Mr Turner
Le film s’ouvre sur un paysage à couper le souffle. Lumière du soleil levant, un moulin à vent dans la perspective, deux femmes qui approchent et échangent des propos en néerlandais. Spectateur ébahi par ce ciel flamboyant, Turner griffonne des croquis pour immortaliser la scène dont il créera s représentation dès son retour dans son atelier anglais.
Le peintre, séparé d’une dragonne avec laquelle il a deux filles, vit avec son père, un ancien savetier, et leur bonne mangée d’eczéma. Le père qui a toujours cru en son fils est dorénavant son assistant. Il prépare les toiles, se procure les pigments, négocie les ventes. La bonne, elle, sert les deux hommes, prête son corps au peintre sans autre forme de consentement, et semble un peu simplette.
Turner, magnifiquement interprété par Timothy Spall, est un rustaud de première. L’homme ne s’exprime pas, il grogne. Mais il n’est pas sans cœur pour autant, juste âpre dans l’empathie. Il connaît les vicissitudes de son art et apporte son soutien à un collègue qui cumule les infortunes et manque cruellement d’argent. Il est fasciné par les découvertes et inventions de son époque : machine à vapeur, photographie, physique… Il a des pulsions, les vit.

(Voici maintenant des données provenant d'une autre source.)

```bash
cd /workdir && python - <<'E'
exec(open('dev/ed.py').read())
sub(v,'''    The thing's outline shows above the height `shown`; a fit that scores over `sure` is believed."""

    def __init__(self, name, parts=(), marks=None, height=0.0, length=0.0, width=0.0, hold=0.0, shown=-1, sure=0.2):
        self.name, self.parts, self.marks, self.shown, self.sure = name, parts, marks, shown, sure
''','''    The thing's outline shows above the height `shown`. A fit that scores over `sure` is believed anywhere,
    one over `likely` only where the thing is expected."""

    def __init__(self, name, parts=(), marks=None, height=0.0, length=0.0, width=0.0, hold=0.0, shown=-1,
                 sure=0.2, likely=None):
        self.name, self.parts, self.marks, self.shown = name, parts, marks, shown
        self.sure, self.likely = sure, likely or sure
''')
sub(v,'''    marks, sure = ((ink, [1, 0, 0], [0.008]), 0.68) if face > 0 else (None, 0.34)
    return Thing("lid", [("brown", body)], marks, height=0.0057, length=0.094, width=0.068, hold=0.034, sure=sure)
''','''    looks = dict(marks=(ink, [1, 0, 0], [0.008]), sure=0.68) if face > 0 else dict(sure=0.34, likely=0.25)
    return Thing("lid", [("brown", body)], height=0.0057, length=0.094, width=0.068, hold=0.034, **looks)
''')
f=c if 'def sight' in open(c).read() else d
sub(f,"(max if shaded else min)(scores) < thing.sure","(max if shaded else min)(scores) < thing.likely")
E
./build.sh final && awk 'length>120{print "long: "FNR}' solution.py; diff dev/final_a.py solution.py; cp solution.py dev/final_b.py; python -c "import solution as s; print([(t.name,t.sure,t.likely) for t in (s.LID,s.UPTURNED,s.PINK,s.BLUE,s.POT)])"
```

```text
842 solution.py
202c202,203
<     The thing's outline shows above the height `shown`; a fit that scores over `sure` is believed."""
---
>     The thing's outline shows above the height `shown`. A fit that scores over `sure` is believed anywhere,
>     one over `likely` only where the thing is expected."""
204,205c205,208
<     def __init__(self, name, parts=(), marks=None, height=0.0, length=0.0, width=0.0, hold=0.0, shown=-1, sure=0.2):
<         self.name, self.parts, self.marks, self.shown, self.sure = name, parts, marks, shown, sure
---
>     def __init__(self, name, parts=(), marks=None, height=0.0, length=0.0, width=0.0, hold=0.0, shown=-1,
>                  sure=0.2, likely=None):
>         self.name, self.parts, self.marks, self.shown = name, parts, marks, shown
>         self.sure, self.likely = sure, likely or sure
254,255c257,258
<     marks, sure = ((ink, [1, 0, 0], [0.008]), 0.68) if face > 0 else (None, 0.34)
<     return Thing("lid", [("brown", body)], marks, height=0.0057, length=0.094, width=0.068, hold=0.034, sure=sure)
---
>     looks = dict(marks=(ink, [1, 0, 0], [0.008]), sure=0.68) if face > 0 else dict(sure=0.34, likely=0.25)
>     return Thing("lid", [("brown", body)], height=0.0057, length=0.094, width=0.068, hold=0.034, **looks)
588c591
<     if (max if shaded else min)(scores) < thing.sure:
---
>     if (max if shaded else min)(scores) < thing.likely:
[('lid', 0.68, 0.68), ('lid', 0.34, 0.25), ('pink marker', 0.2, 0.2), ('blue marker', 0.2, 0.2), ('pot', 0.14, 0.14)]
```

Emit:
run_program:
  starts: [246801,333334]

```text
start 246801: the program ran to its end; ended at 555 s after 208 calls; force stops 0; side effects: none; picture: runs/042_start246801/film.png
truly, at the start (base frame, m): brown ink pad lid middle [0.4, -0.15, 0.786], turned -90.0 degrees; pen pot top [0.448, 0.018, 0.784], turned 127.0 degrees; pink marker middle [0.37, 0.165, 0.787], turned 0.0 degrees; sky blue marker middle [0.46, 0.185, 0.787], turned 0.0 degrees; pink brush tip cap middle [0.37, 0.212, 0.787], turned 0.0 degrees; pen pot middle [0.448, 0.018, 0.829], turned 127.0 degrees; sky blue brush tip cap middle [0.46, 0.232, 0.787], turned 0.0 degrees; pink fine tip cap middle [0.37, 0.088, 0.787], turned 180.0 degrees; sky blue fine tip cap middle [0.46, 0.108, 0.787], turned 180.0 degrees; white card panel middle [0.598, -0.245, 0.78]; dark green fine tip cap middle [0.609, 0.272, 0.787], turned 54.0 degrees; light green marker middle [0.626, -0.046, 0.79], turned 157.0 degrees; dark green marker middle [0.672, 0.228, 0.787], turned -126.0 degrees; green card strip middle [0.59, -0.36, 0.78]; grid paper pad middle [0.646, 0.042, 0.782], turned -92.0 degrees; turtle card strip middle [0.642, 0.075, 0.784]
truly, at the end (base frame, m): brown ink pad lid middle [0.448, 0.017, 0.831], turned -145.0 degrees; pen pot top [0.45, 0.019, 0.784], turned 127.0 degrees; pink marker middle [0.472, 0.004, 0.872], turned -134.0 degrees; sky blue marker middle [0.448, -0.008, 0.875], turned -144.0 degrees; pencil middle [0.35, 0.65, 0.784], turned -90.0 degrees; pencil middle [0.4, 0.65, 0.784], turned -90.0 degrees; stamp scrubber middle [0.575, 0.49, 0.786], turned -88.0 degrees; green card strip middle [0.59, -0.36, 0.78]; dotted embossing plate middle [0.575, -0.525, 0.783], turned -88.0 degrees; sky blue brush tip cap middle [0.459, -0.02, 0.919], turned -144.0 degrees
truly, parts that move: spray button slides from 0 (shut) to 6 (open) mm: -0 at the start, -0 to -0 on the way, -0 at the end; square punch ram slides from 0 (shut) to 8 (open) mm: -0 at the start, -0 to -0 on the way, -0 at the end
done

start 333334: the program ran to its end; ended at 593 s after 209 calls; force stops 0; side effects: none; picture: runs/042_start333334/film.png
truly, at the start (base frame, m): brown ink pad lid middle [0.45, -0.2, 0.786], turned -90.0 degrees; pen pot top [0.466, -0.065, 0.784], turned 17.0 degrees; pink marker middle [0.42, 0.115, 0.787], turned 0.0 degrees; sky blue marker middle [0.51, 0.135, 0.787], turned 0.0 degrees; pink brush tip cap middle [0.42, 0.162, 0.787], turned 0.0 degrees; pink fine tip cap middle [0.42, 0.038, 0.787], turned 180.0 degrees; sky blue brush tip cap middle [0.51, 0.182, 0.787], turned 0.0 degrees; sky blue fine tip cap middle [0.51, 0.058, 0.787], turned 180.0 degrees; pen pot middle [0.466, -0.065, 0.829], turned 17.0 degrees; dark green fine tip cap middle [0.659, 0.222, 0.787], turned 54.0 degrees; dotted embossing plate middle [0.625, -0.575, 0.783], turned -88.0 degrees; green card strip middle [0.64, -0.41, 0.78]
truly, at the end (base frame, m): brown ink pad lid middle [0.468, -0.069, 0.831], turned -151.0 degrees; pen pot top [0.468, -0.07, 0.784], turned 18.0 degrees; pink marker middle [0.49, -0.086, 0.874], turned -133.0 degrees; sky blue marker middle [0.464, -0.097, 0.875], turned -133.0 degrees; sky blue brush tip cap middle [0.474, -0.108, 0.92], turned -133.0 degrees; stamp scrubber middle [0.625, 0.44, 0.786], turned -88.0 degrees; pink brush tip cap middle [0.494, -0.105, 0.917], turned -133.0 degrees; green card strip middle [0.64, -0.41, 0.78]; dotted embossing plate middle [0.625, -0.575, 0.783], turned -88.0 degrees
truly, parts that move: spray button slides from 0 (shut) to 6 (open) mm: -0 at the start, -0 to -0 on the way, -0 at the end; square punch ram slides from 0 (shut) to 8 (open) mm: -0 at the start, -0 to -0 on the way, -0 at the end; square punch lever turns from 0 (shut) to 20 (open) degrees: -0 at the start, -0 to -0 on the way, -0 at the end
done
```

Mike Leigh filme les paysages inspirants de Turner avec génie. Au cours du récit des vingt-cinq dernières années du peintre, on se prendrait presque à regretter de passer trop peu de temps en extérieur avec un homme agité, noircissant ses carnets, arpentant sans relâche la campagne, toujours à la recherche d’un lieu saisissant à reproduire sur la toile. Un manque de paysages, de nature, pour une surabondance de rencontres conventionnelles avec les faiseurs du marché de l’art.
Sans doute un peu trop long, Mr Turner est aussi troublé par la bande son omniprésente, toute en violons dégoulinants qui privent de se laisser embarquer pleinement dans l’univers qui est conté.